The technique has potentially profound implications for medical imaging because it could provide less costly and more effective ways for doctors to see what’s going on in human tissue. The technique, while promising, has not yet been approved in humans.

Scientists Create See-Through Skin in Mice

While the effects of the water and dye combination look like a magic trick, some pretty basic physics explains how it works, says Zihao Ou, assistant professor of physics at the University of Texas at Dallas and the lead author of the study. It involves different substances’ abilities to either scatter or absorb light.

Living skin scatters light, similarly to the way fog does. Meanwhile, yellow dye absorbs it. Individually, each blocks light from getting through — but by different mechanisms.

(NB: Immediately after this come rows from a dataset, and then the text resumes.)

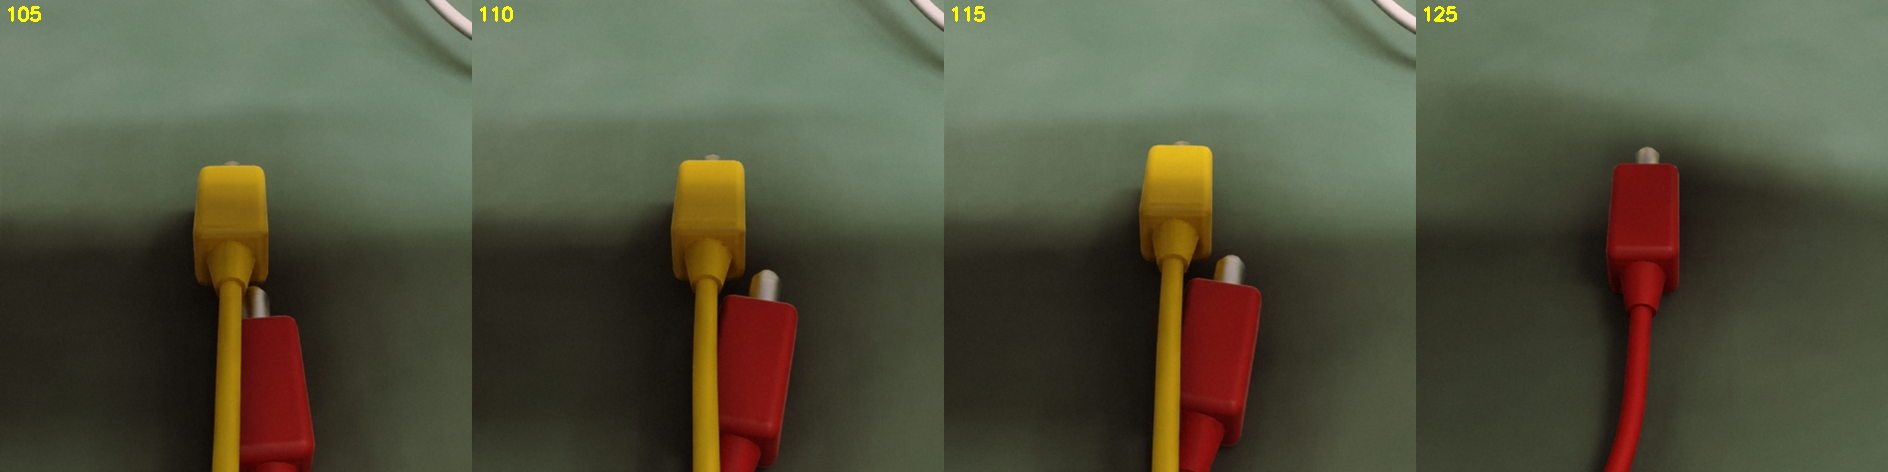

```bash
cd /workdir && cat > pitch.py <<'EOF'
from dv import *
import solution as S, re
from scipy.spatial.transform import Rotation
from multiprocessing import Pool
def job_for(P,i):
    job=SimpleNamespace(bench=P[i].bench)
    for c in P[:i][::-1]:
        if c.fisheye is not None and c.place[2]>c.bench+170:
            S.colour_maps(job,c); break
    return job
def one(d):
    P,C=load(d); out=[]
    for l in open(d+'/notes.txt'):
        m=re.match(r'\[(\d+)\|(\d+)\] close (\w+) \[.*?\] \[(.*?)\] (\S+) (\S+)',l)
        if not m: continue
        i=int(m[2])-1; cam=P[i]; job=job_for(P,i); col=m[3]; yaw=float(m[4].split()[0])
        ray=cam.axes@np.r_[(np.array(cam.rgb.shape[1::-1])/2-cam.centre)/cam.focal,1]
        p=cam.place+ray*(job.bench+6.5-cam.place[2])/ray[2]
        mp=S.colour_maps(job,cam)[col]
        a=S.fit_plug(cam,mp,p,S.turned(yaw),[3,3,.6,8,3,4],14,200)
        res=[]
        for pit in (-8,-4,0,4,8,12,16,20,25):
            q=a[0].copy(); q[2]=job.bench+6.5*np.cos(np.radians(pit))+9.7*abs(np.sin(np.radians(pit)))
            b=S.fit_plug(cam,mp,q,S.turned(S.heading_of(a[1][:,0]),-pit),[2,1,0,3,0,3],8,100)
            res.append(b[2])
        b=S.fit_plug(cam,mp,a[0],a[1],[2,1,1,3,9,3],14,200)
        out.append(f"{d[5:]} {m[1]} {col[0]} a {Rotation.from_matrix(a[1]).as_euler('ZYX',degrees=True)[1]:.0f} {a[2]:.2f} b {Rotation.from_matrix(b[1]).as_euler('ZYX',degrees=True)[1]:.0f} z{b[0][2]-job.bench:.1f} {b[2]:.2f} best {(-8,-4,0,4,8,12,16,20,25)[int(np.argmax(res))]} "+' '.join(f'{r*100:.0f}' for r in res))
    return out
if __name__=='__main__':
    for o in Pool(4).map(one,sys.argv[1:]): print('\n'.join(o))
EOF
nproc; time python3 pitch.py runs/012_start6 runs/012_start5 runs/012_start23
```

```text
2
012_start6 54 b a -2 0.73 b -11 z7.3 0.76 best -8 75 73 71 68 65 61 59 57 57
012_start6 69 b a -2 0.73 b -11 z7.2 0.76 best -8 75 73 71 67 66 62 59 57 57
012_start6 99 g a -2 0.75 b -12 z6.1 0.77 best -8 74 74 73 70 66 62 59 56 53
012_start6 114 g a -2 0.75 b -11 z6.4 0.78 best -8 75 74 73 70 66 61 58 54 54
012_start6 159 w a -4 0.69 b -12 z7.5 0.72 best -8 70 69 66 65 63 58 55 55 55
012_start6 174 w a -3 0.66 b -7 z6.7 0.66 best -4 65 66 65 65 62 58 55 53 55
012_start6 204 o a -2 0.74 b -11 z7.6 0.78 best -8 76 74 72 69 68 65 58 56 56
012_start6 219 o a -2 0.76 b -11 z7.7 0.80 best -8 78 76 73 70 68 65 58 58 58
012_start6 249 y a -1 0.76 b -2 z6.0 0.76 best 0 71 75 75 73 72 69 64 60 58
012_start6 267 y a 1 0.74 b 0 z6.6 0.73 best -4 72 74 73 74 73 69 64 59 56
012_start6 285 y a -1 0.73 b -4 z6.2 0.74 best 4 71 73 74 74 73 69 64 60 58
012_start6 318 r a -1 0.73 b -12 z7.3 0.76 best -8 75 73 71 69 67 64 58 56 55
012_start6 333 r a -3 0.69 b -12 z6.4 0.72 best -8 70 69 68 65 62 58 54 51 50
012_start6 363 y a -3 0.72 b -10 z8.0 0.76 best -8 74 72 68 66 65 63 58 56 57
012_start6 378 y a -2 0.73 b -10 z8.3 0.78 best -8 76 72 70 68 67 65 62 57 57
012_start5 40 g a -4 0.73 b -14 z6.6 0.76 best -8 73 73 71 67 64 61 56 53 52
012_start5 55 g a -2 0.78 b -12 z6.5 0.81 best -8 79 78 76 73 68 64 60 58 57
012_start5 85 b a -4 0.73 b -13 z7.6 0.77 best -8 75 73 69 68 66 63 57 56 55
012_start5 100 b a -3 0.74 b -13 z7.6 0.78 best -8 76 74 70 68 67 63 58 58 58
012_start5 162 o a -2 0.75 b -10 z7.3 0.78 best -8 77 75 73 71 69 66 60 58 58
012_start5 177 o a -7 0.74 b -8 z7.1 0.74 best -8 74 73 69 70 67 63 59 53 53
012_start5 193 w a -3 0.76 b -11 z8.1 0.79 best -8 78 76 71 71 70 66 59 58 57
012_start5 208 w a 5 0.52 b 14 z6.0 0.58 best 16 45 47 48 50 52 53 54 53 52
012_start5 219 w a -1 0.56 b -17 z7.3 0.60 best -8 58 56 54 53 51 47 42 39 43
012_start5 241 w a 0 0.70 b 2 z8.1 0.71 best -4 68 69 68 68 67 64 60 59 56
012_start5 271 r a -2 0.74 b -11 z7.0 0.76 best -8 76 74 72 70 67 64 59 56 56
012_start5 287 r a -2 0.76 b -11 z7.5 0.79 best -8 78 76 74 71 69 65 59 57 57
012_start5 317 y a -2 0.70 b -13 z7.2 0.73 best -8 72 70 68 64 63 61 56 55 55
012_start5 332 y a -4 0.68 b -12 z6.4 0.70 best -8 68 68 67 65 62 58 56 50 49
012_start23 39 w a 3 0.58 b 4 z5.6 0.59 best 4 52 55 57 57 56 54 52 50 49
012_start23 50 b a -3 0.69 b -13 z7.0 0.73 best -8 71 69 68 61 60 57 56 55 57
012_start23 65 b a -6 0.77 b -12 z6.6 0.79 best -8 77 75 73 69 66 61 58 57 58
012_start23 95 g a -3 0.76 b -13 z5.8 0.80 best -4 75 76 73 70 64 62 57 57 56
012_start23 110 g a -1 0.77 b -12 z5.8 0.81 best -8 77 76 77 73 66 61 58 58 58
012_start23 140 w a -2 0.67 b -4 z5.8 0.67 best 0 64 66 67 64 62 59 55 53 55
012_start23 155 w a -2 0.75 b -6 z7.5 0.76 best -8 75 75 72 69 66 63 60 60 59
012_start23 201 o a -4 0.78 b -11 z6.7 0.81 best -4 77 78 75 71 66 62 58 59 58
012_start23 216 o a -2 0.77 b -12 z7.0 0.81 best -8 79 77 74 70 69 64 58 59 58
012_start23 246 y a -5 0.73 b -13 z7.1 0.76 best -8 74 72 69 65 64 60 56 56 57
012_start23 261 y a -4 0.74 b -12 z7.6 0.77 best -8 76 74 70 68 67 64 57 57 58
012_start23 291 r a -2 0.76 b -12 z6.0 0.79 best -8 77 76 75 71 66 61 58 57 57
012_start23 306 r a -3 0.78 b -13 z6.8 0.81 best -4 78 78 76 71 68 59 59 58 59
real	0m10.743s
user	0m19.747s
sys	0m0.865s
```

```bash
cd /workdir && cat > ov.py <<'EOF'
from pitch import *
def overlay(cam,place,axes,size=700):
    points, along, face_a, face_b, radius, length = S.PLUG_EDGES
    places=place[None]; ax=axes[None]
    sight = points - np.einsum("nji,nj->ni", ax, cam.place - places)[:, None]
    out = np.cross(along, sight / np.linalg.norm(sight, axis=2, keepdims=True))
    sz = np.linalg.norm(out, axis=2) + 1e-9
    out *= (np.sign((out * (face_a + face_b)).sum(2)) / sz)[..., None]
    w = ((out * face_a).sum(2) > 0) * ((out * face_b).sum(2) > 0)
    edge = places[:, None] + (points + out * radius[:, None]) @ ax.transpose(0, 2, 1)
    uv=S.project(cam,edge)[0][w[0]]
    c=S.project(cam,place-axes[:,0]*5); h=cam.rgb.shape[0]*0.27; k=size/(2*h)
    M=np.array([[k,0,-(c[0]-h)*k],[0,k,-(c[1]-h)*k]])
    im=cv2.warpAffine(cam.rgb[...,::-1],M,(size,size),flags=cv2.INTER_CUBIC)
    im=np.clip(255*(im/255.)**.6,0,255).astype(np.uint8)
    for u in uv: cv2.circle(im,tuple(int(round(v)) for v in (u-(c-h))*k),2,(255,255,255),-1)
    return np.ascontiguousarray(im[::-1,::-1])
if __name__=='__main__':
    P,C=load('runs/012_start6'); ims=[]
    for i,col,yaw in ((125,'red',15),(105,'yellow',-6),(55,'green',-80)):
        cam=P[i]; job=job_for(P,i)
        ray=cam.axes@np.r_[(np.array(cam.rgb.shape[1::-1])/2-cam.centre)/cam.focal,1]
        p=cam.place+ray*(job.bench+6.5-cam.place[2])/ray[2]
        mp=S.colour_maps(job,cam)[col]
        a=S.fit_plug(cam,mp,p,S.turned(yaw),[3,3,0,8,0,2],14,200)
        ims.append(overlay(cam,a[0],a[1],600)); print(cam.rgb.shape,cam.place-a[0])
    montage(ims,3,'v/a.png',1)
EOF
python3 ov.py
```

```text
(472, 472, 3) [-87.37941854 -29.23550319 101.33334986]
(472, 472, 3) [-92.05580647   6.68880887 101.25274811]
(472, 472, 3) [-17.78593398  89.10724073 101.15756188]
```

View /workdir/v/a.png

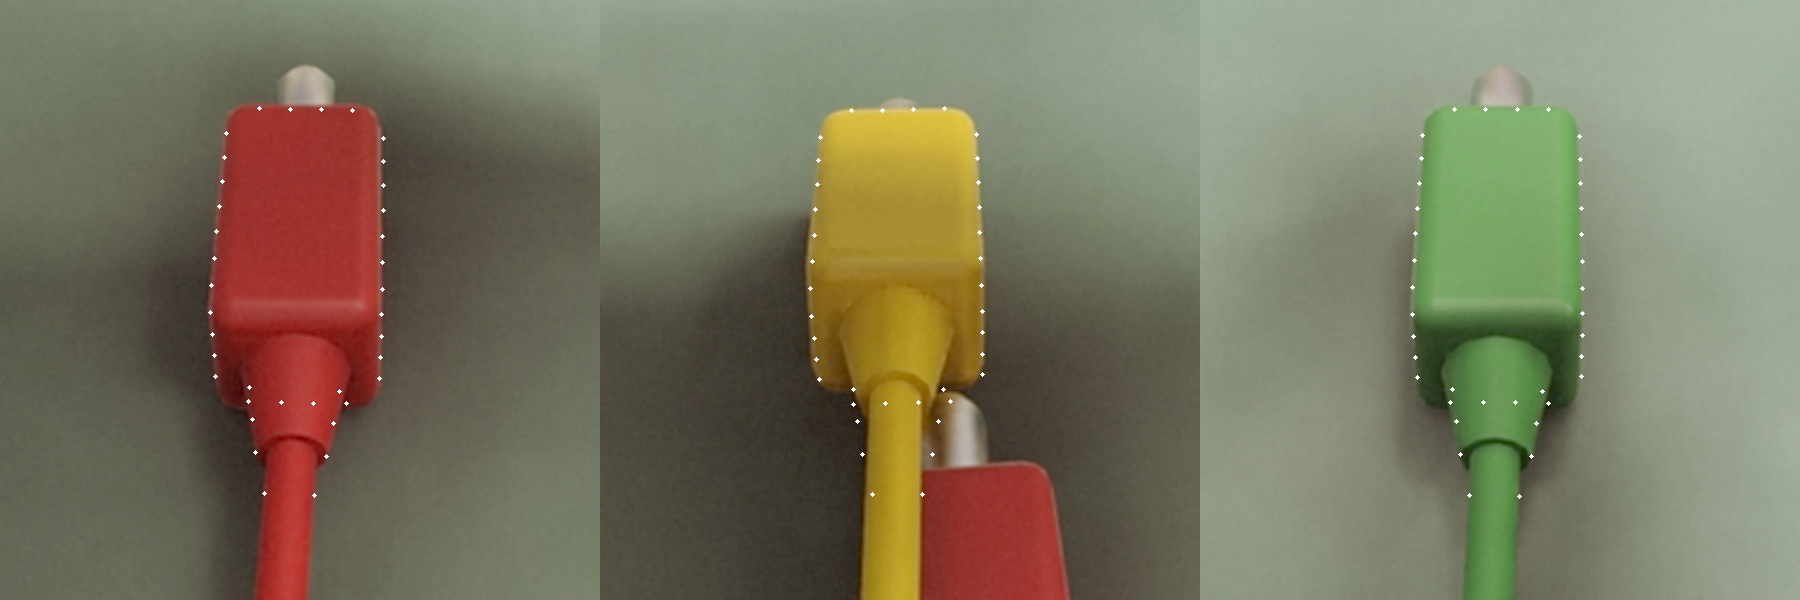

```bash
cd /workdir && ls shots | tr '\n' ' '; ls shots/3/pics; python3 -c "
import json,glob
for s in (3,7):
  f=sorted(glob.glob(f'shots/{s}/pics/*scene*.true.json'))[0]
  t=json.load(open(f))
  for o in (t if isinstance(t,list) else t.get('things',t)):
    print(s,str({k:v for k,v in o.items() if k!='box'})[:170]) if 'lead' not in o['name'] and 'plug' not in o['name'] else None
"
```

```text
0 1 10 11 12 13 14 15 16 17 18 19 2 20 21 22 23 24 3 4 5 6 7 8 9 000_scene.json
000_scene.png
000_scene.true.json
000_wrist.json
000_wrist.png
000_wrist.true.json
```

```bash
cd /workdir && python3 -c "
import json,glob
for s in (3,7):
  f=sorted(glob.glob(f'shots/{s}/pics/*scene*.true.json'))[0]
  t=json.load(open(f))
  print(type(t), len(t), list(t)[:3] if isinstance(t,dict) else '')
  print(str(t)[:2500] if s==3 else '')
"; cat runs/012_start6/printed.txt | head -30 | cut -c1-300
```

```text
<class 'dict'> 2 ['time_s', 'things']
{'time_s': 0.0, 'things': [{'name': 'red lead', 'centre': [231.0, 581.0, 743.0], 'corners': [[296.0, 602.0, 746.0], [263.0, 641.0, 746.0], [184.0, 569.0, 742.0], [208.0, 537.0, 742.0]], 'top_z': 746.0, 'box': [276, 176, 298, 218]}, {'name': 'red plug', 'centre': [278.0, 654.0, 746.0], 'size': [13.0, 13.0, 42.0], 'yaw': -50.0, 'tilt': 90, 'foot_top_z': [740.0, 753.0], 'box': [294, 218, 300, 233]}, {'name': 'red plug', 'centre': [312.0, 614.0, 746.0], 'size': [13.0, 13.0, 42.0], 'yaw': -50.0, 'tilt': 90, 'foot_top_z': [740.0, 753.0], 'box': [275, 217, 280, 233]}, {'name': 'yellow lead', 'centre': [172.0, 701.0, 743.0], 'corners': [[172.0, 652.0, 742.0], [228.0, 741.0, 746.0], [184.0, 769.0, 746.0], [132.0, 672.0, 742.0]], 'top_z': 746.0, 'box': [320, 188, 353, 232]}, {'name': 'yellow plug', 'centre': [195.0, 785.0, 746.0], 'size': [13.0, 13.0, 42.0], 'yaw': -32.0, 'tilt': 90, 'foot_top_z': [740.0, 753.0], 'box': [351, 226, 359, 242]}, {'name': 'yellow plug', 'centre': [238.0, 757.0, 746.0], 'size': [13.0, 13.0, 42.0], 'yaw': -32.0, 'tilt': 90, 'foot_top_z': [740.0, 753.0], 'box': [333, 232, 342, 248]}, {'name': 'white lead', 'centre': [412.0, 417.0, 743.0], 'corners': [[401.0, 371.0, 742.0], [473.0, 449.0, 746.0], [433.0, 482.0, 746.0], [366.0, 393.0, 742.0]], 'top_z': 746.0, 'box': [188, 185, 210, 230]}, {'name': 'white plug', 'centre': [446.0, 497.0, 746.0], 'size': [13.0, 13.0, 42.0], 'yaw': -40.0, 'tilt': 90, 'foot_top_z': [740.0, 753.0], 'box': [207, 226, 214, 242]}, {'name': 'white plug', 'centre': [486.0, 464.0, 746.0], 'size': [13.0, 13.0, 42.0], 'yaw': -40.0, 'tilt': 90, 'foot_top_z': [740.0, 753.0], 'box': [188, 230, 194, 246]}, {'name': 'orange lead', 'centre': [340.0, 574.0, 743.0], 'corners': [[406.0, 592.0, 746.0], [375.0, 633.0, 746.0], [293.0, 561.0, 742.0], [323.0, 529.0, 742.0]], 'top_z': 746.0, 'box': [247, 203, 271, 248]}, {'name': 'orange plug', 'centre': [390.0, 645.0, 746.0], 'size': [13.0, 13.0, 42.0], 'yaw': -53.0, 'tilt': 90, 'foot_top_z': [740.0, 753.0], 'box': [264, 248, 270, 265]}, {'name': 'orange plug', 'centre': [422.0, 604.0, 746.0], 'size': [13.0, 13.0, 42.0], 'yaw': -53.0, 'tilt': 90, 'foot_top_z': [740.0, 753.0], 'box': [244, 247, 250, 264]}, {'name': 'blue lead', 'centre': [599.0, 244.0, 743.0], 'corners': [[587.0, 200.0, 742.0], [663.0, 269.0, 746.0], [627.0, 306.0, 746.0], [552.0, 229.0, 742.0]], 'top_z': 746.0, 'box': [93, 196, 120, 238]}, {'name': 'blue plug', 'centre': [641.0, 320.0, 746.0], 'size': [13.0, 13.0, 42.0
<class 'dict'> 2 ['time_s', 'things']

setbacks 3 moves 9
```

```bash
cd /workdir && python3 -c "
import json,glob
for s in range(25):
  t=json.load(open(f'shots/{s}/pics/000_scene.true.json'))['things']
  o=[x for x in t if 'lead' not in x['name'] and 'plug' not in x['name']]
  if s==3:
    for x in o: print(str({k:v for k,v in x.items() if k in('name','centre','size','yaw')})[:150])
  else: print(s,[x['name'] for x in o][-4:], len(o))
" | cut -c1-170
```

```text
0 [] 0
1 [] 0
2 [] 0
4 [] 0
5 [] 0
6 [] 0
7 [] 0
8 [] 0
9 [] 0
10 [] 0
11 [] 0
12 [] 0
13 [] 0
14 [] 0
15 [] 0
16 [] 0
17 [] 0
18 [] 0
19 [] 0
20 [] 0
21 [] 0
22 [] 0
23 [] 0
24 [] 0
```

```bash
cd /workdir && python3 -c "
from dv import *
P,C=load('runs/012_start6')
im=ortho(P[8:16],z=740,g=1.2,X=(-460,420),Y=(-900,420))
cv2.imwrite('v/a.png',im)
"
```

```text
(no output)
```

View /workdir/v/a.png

However, when you put the two together, the properties change. Dissolving the light-absorbing dye molecules in water changes how the substance bends light. This changes the way molecules that make up skin interact with light. The result of this combination? The dye molecules reduce the amount light scatters in the skin tissue. The end result is akin to clearing fog.


Read More: Why Scientists Created See-through, Shrunken, Glow-in-the-dark Mice


The Physics Behind Transparent Skin Technology

This solution to a practical medical problem started with theoretical physics roots. Ou was studying how microparticles scatter light when they are in an environment that absorbs it.

“During my preliminary experimental test, we noticed that the scattering is different when medium changes from absorbing to non-absorbing,” says Ou. “That motivates us to think absorbing molecules could be potentially used for reducing the optical scattering inside the biological tissues.”

As for the potential application, Ou credits its success to basic scientists working with more applied ones. Besides Ou’s physics background, the research team includes engineering and material science expertise, as well as biomedical knowledge.


Read More: The Funky Physics of Turning an Animal Transparent


Can Scientists Make Human Skin Transparent?

There are some fundamental challenges to applying this technique to humans. Human skin is about 10 times thicker than mouse skin. But Ou says the principles that make it work on mice should — with some tweaking — make it effective in humans as well.

“It does require more efficient and accurate drug delivery strategy and recipe design to achieve an optimal imaging condition with minimum adverse effects,” Ou says.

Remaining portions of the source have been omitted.